In which things start getting warped
Sep. 12th, 2022 05:54 pmMy new tablets finally arrived, which means this project can move forward!
For those of y'all who aren't weavers, though, let's go over some basics first. There are lots of subtleties and refinements and differences depending on what kind of weaving you're talking about, but at its core, weaving is about having threads pass over and under each other in order to make fabric.
In the kind of weaving I know how to do, here's how you do that: first, you put the warp threads on your loom. These are long, each one forming a big loop. The weft thread is wrapped around your shuttle and passed back and forth at right angles to the warp threads. But for this to create fabric, it needs to go over some of the warps and under some of the others. Then, on the next pass, that needs to change -- maybe not every thread (this is how more-than-binary patterns happen), but enough to get solid material out of it.

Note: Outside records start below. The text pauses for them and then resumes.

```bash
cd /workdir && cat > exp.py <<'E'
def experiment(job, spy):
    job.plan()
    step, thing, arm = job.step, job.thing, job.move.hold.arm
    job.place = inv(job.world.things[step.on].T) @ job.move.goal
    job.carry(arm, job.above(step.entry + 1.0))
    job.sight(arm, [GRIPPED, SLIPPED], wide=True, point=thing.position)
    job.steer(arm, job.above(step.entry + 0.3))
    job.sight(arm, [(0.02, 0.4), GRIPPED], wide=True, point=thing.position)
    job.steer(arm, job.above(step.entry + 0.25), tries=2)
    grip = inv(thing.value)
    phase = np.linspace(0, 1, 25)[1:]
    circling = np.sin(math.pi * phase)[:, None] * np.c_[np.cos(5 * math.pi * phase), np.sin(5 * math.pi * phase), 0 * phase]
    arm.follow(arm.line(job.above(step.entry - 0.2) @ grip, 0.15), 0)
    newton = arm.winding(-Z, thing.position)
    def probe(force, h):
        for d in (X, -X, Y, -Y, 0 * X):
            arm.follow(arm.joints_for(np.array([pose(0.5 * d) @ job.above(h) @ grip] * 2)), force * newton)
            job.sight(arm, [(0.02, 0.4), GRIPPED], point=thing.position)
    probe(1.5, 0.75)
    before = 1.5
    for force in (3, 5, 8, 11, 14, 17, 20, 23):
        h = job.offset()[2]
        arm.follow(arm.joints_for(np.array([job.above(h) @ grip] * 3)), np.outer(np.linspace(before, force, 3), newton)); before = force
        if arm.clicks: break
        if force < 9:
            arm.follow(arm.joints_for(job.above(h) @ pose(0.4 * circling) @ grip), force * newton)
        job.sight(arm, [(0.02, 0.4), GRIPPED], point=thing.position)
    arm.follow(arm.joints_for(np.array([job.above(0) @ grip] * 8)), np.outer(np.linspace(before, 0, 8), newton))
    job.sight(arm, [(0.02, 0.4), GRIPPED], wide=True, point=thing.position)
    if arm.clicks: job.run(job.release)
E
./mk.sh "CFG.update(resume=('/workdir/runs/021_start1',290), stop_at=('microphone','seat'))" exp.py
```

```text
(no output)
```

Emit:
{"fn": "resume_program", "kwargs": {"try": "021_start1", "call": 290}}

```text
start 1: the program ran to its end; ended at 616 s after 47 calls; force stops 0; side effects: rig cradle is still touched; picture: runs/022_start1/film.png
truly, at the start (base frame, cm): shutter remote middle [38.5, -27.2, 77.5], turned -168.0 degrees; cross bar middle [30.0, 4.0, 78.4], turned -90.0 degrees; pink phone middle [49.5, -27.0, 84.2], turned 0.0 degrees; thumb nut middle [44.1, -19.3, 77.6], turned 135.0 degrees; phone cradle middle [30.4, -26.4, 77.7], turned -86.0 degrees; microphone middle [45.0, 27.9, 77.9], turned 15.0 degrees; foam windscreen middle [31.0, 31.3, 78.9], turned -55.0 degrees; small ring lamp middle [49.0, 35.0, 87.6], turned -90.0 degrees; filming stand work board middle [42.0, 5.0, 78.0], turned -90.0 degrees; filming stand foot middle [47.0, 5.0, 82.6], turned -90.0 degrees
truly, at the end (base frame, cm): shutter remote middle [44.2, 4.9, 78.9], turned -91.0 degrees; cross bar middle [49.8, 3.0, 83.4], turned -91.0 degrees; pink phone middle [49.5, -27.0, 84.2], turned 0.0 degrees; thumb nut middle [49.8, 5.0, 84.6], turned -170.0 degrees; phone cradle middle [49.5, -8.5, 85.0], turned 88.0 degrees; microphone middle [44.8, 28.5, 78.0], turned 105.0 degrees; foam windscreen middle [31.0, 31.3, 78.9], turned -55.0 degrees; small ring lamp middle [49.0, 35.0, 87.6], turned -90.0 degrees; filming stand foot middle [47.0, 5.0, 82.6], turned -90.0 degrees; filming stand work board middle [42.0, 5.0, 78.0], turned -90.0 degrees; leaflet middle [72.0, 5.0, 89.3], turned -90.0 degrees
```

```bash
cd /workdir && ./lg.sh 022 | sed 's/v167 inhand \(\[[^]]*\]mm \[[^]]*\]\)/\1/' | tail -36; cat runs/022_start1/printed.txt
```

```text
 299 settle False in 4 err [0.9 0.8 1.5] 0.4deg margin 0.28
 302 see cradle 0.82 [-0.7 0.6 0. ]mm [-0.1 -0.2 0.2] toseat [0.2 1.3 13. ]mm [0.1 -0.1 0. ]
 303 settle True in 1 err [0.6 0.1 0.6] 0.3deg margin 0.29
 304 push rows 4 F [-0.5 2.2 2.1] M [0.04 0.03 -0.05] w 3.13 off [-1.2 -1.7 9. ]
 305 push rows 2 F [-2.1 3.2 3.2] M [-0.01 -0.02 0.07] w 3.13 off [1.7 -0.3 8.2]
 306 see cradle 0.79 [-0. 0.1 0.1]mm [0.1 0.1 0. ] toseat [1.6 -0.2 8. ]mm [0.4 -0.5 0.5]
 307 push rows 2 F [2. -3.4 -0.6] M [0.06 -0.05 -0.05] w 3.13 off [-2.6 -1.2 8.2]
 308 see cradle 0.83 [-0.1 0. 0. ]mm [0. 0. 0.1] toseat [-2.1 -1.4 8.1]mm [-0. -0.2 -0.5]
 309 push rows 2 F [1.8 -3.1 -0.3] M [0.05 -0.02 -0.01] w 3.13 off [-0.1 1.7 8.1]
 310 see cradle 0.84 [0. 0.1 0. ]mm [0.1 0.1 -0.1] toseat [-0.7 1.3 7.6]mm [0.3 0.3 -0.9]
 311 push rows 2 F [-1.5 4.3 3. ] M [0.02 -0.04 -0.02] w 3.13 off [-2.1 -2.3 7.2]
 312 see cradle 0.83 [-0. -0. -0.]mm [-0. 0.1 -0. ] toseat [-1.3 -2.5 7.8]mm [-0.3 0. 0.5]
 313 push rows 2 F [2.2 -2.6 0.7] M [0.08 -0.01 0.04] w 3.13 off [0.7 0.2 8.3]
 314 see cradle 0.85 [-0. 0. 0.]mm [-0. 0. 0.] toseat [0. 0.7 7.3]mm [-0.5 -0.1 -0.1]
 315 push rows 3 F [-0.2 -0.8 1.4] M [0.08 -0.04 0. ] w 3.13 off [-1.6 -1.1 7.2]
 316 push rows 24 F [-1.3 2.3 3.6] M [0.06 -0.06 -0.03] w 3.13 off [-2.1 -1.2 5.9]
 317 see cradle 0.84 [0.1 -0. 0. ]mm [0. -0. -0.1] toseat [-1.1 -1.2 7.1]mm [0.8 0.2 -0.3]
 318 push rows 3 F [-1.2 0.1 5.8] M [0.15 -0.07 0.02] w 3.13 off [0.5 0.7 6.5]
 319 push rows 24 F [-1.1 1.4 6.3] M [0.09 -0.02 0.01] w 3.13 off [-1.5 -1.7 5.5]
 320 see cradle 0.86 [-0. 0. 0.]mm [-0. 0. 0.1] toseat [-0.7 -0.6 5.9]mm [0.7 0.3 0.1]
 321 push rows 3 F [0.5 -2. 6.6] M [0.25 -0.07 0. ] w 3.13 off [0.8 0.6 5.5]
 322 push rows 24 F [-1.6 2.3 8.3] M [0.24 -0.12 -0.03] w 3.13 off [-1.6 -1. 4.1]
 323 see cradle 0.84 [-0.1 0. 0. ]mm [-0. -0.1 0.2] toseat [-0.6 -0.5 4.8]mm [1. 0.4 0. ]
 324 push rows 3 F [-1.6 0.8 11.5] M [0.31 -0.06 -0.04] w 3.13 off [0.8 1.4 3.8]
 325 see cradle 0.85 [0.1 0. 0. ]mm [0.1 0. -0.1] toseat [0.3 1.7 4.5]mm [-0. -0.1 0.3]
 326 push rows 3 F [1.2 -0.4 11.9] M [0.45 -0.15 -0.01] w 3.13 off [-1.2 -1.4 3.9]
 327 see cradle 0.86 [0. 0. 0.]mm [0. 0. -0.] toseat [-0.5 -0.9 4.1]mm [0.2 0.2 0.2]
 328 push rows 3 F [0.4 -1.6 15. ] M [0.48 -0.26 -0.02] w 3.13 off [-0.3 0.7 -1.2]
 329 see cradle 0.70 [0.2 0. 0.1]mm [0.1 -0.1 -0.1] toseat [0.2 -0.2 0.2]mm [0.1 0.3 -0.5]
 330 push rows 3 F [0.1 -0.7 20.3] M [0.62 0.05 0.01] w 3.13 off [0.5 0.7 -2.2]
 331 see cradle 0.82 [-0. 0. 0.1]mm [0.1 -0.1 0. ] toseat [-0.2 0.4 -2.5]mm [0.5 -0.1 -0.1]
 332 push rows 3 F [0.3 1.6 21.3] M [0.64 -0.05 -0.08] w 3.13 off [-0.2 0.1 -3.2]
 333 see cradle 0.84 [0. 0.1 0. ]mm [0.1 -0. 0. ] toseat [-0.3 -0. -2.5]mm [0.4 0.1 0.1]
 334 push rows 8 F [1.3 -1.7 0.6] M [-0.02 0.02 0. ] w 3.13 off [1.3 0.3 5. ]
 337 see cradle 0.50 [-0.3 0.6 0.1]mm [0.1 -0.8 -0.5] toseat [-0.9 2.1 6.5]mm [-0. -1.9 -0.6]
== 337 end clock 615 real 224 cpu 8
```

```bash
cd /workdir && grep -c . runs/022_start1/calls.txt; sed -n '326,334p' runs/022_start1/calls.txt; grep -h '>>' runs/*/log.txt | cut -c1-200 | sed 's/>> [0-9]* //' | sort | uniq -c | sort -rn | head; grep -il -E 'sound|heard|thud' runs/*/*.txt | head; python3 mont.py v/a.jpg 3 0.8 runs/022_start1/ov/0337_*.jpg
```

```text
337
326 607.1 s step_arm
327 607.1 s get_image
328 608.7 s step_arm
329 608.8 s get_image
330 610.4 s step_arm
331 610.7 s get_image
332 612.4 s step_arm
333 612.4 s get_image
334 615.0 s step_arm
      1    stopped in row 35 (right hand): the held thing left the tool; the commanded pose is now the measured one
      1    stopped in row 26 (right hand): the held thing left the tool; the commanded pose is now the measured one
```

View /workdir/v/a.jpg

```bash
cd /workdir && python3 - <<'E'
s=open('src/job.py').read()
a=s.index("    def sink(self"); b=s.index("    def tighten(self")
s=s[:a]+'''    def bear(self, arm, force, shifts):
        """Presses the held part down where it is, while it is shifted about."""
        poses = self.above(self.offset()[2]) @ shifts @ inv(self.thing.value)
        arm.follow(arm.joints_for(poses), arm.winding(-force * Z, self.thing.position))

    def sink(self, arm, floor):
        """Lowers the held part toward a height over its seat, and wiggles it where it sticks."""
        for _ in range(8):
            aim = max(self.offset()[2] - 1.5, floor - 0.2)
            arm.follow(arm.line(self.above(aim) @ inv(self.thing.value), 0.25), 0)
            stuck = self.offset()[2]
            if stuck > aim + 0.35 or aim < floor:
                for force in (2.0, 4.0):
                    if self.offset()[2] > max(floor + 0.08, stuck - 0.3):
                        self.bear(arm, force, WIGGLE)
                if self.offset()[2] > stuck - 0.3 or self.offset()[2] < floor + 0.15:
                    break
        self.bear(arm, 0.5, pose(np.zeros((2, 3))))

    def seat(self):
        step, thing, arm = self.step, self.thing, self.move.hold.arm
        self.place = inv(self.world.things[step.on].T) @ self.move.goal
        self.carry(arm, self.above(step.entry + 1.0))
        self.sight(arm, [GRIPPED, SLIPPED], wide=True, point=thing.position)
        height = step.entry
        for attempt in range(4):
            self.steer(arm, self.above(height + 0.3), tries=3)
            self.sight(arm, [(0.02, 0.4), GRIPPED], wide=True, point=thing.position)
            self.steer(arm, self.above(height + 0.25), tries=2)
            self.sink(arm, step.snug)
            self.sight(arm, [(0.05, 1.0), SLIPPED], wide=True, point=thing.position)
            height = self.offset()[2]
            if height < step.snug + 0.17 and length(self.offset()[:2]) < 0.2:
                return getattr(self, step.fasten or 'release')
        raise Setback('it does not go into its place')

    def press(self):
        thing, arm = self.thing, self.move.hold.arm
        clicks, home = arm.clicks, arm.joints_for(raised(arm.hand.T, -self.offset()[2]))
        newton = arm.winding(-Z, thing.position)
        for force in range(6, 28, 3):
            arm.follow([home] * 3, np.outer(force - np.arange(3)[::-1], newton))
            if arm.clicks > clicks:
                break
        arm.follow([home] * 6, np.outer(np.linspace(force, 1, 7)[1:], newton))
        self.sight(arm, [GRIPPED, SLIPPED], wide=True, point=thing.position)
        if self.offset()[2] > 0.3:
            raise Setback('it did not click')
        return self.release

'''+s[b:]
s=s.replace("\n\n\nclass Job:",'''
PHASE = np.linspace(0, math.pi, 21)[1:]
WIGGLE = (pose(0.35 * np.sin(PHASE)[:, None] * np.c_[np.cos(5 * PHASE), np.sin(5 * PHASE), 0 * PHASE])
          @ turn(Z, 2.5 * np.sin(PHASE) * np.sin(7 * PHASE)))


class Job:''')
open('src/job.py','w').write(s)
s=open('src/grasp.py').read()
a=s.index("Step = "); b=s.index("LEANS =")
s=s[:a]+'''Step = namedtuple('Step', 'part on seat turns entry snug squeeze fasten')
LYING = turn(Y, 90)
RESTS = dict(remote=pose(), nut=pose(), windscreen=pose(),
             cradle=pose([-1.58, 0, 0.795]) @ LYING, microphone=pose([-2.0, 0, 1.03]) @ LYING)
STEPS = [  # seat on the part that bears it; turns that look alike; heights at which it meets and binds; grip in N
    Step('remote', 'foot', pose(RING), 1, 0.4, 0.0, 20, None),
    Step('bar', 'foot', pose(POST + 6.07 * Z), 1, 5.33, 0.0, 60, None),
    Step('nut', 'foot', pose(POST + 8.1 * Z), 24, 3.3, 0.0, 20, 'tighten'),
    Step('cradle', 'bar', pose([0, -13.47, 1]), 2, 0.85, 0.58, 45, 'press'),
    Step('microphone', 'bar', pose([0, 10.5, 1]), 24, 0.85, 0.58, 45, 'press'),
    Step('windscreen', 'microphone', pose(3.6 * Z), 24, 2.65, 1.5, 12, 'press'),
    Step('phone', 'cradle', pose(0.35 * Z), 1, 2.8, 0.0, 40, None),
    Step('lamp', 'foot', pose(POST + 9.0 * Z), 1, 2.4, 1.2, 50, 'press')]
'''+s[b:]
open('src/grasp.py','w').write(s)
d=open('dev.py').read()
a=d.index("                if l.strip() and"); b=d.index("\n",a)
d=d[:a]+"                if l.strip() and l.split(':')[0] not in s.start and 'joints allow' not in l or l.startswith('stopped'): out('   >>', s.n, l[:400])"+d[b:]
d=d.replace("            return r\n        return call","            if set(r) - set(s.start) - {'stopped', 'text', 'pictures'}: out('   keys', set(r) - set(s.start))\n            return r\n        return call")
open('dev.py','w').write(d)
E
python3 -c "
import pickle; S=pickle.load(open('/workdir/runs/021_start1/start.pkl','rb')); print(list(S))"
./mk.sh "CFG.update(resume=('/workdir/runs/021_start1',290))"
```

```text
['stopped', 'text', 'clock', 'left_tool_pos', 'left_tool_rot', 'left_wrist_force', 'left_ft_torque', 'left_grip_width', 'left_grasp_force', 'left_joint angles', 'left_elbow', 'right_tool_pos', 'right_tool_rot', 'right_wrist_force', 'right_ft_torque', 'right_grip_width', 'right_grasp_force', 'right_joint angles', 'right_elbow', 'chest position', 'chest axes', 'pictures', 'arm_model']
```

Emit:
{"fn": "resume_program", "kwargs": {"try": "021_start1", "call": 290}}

Very primitive looms require you to make that change manually, selecting each thread by hand. An inkle loom, though, achieves this by alternating leashed and unleashed threads. The unleashed ones move up and down freely, while the leashed ones are held in place by pieces called heddles. First you push the unleashed threads down below the leashed and pass the weft through; then you push them up to the top and pass it through again. Rinse and repeat. Looms are, in a basic sense, devices for 1) holding your warp threads while you work and 2) creating that shifting gap between them, which is called the shed.
On a card or tablet loom -- like the kind I'm about to start using -- it's a little different. As you'll see in a moment, all of the threads can move; they're passed through the holes in the tablets, and by rotating those (collectively called a deck), you change which ones are above or below the shed. I'll show how that works once I get started weaving . . . but Step One is to warp the loom.
Here's the advantage of me having had to wait for my new tablets: it gave me time to think. Since I have the sort of brain that pre-games things, I realized that some of the memories I have of warping my inkle loom are not quite going to apply to this style of weaving.
The heddles I use on my inkle loom are just loops of string, hooked onto a peg, passed over the thread, and then hooked again. I can run the warp thread around the loom, pause to wrap a heddle over it if it's supposed to be leashed, then keep going until I'm done warping that color for the time being, at which point I cut the thread and tie the whole thing off. Or if I'm just putting in, like, one or two threads of another color, I can wrap the one I was using around a peg, add the new color, then unwrap the previous one and keep going. Don't worry if you don't quite follow what I mean by that; the relevant point here is that I can just keep pulling thread off the skein for quite a while before cutting it. But on a card loom, the thread has to go through a hole. That's not really going to work when what I'm holding is an entire skein!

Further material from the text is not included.